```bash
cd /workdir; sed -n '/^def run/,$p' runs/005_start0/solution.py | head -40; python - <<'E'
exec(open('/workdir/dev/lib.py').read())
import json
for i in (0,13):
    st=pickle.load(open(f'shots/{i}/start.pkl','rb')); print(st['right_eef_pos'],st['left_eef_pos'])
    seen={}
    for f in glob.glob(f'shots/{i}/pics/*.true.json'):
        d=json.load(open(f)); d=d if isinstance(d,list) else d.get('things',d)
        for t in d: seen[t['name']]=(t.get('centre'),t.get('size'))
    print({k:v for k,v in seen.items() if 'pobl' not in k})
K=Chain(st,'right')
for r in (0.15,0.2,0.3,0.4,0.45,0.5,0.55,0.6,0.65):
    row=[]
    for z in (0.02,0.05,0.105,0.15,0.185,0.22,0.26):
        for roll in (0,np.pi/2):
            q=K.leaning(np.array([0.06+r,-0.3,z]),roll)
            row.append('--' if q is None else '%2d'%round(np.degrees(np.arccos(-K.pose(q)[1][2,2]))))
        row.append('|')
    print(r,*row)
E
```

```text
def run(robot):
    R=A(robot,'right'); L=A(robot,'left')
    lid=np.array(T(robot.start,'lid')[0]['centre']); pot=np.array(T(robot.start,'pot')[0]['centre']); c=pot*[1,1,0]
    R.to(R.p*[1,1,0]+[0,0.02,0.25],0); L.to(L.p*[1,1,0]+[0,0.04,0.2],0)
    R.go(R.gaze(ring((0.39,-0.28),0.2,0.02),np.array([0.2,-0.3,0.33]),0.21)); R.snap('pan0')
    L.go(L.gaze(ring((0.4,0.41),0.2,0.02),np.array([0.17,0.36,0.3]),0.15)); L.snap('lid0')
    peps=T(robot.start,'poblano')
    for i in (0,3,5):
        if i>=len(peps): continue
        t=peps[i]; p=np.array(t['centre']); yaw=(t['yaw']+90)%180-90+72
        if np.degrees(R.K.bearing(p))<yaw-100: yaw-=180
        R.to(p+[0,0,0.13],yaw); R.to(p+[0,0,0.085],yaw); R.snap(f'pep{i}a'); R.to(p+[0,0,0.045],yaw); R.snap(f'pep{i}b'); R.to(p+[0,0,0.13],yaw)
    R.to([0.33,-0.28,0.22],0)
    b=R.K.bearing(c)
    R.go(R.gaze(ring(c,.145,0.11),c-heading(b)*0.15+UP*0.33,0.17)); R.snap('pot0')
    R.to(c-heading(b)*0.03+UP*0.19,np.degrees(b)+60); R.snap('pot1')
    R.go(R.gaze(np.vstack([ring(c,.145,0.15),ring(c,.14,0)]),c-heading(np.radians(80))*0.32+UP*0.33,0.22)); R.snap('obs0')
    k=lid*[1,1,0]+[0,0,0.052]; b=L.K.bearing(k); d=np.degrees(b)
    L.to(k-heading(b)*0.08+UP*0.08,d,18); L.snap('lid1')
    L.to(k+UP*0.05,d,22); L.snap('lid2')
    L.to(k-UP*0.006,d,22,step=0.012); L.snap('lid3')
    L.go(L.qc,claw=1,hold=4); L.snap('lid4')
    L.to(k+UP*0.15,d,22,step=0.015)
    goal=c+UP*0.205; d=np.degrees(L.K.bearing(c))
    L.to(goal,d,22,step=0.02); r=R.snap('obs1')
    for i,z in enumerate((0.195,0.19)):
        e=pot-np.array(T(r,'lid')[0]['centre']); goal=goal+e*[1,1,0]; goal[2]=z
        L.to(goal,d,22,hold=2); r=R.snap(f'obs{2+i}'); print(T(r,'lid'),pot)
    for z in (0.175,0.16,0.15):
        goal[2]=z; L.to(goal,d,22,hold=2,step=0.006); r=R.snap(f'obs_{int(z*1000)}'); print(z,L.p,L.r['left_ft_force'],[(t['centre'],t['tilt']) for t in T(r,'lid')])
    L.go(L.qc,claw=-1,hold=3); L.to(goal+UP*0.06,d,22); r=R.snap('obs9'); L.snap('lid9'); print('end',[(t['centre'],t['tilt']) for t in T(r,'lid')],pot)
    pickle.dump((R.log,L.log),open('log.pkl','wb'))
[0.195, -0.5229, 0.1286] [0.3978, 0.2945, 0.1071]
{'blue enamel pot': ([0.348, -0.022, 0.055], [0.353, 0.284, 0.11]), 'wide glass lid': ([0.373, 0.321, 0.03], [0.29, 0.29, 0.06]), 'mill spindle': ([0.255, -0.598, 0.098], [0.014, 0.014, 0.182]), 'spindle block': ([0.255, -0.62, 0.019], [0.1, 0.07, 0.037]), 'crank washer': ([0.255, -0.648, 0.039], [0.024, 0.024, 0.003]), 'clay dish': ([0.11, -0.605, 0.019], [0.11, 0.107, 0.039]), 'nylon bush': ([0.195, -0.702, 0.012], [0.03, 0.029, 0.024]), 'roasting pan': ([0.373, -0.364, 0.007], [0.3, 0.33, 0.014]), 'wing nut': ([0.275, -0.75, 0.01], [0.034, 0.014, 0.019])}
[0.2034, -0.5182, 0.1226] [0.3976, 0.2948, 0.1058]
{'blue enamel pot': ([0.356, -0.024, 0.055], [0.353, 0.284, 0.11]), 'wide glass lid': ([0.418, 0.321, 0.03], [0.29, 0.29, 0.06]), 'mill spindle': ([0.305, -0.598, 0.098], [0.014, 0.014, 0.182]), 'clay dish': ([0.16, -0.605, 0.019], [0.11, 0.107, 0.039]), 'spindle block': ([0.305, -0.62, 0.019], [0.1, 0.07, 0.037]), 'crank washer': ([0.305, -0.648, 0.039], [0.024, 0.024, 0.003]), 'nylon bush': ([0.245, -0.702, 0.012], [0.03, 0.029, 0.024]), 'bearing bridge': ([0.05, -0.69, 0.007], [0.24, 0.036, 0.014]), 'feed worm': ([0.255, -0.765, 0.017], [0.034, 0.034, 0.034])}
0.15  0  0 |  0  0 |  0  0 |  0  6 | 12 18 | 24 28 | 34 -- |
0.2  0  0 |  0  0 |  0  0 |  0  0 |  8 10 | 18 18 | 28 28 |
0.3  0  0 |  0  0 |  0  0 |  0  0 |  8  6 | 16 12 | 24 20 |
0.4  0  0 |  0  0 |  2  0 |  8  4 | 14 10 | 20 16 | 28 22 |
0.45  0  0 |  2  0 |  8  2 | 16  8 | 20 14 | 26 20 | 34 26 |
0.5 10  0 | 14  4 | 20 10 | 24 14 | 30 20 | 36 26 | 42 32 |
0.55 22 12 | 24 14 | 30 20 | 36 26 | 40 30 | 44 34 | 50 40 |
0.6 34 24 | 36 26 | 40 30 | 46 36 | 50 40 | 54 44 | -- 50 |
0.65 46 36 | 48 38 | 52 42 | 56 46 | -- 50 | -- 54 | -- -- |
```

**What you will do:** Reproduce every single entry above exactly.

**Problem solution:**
```bash
cd /workdir; sed -n '/^def run/,$p' runs/005_start0/solution.py | head -40; python - <<'E'
exec(open('/workdir/dev/lib.py').read())
import json
for i in (0,13):
    st=pickle.load(open(f'shots/{i}/start.pkl','rb')); print(st['right_eef_pos'],st['left_eef_pos'])
    seen={}
    for f in glob.glob(f'shots/{i}/pics/*.true.json'):
        d=json.load(open(f)); d=d if isinstance(d,list) else d.get('things',d)
        for t in d: seen[t['name']]=(t.get('centre'),t.get('size'))
    print({k:v for k,v in seen.items() if 'pobl' not in k})
K=Chain(st,'right')
for r in (0.15,0.2,0.3,0.4,0.45,0.5,0.55,0.6,0.65):
    row=[]
    for z in (0.02,0.05,0.105,0.15,0.185,0.22,0.26):
        for roll in (0,np.pi/2):
            q=K.leaning(np.array([0.06+r,-0.3,z]),roll)
            row.append('--' if q is None else '%2d'%round(np.degrees(np.arccos(-K.pose(q)[1][2,2]))))
        row.append('|')
    print(r,*row)
E
```

```text
def run(robot):
    R=A(robot,'right'); L=A(robot,'left')
    lid=np.array(T(robot.start,'lid')[0]['centre']); pot=np.array(T(robot.start,'pot')[0]['centre']); c=pot*[1,1,0]
    R.to(R.p*[1,1,0]+[0,0.02,0.25],0); L.to(L.p*[1,1,0]+[0,0.04,0.2],0)
    R.go(R.gaze(ring((0.39,-0.28),0.2,0.02),np.array([0.2,-0.3,0.33]),0.21)); R.snap('pan0')
    L.go(L.gaze(ring((0.4,0.41),0.2,0.02),np.array([0.17,0.36,0.3]),0.15)); L.snap('lid0')
    peps=T(robot.start,'poblano')
    for i in (0,3,5):
        if i>=len(peps): continue
        t=peps[i]; p=np.array(t['centre']); yaw=(t['yaw']+90)%180-90+72
        if np.degrees(R.K.bearing(p))<yaw-100: yaw-=180
        R.to(p+[0,0,0.13],yaw); R.to(p+[0,0,0.085],yaw); R.snap(f'pep{i}a'); R.to(p+[0,0,0.045],yaw); R.snap(f'pep{i}b'); R.to(p+[0,0,0.13],yaw)
    R.to([0.33,-0.28,0.22],0)
    b=R.K.bearing(c)
    R.go(R.gaze(ring(c,.145,0.11),c-heading(b)*0.15+UP*0.33,0.17)); R.snap('pot0')
    R.to(c-heading(b)*0.03+UP*0.19,np.degrees(b)+60); R.snap('pot1')
    R.go(R.gaze(np.vstack([ring(c,.145,0.15),ring(c,.14,0)]),c-heading(np.radians(80))*0.32+UP*0.33,0.22)); R.snap('obs0')
    k=lid*[1,1,0]+[0,0,0.052]; b=L.K.bearing(k); d=np.degrees(b)
    L.to(k-heading(b)*0.08+UP*0.08,d,18); L.snap('lid1')
    L.to(k+UP*0.05,d,22); L.snap('lid2')
    L.to(k-UP*0.006,d,22,step=0.012); L.snap('lid3')
    L.go(L.qc,claw=1,hold=4); L.snap('lid4')
    L.to(k+UP*0.15,d,22,step=0.015)
    goal=c+UP*0.205; d=np.degrees(L.K.bearing(c))
    L.to(goal,d,22,step=0.02); r=R.snap('obs1')
    for i,z in enumerate((0.195,0.19)):
        e=pot-np.array(T(r,'lid')[0]['centre']); goal=goal+e*[1,1,0]; goal[2]=z
        L.to(goal,d,22,hold=2); r=R.snap(f'obs{2+i}'); print(T(r,'lid'),pot)
    for z in (0.175,0.16,0.15):
        goal[2]=z; L.to(goal,d,22,hold=2,step=0.006); r=R.snap(f'obs_{int(z*1000)}'); print(z,L.p,L.r['left_ft_force'],[(t['centre'],t['tilt']) for t in T(r,'lid')])
    L.go(L.qc,claw=-1,hold=3); L.to(goal+UP*0.06,d,22); r=R.snap('obs9'); L.snap('lid9'); print('end',[(t['centre'],t['tilt']) for t in T(r,'lid')],pot)
    pickle.dump((R.log,L.log),open('log.pkl','wb'))
[0.195, -0.5229, 0.1286] [0.3978, 0.2945, 0.1071]
{'blue enamel pot': ([0.348, -0.022, 0.055], [0.353, 0.284, 0.11]), 'wide glass lid': ([0.373, 0.321, 0.03], [0.29, 0.29, 0.06]), 'mill spindle': ([0.255, -0.598, 0.098], [0.014, 0.014, 0.182]), 'spindle block': ([0.255, -0.62, 0.019], [0.1, 0.07, 0.037]), 'crank washer': ([0.255, -0.648, 0.039], [0.024, 0.024, 0.003]), 'clay dish': ([0.11, -0.605, 0.019], [0.11, 0.107, 0.039]), 'nylon bush': ([0.195, -0.702, 0.012], [0.03, 0.029, 0.024]), 'roasting pan': ([0.373, -0.364, 0.007], [0.3, 0.33, 0.014]), 'wing nut': ([0.275, -0.75, 0.01], [0.034, 0.014, 0.019])}
[0.2034, -0.5182, 0.1226] [0.3976, 0.2948, 0.1058]
{'blue enamel pot': ([0.356, -0.024, 0.055], [0.353, 0.284, 0.11]), 'wide glass lid': ([0.418, 0.321, 0.03], [0.29, 0.29, 0.06]), 'mill spindle': ([0.305, -0.598, 0.098], [0.014, 0.014, 0.182]), 'clay dish': ([0.16, -0.605, 0.019], [0.11, 0.107, 0.039]), 'spindle block': ([0.305, -0.62, 0.019], [0.1, 0.07, 0.037]), 'crank washer': ([0.305, -0.648, 0.039], [0.024, 0.024, 0.003]), 'nylon bush': ([0.245, -0.702, 0.012], [0.03, 0.029, 0.024]), 'bearing bridge': ([0.05, -0.69, 0.007], [0.24, 0.036, 0.014]), 'feed worm': ([0.255, -0.765, 0.017], [0.034, 0.034, 0.034])}
0.15  0  0 |  0  0 |  0  0 |  0  6 | 12 18 | 24 28 | 34 -- |
0.2  0  0 |  0  0 |  0  0 |  0  0 |  8 10 | 18 18 | 28 28 |
0.3  0  0 |  0  0 |  0  0 |  0  0 |  8  6 | 16 12 | 24 20 |
0.4  0  0 |  0  0 |  2  0 |  8  4 | 14 10 | 20 16 | 28 22 |
0.45  0  0 |  2  0 |  8  2 | 16  8 | 20 14 | 26 20 | 34 26 |
0.5 10  0 | 14  4 | 20 10 | 24 14 | 30 20 | 36 26 | 42 32 |
0.55 22 12 | 24 14 | 30 20 | 36 26 | 40 30 | 44 34 | 50 40 |
0.6 34 24 | 36 26 | 40 30 | 46 36 | 50 40 | 54 44 | -- 50 |
0.65 46 36 | 48 38 | 52 42 | 56 46 | -- 50 | -- 54 | -- -- |
```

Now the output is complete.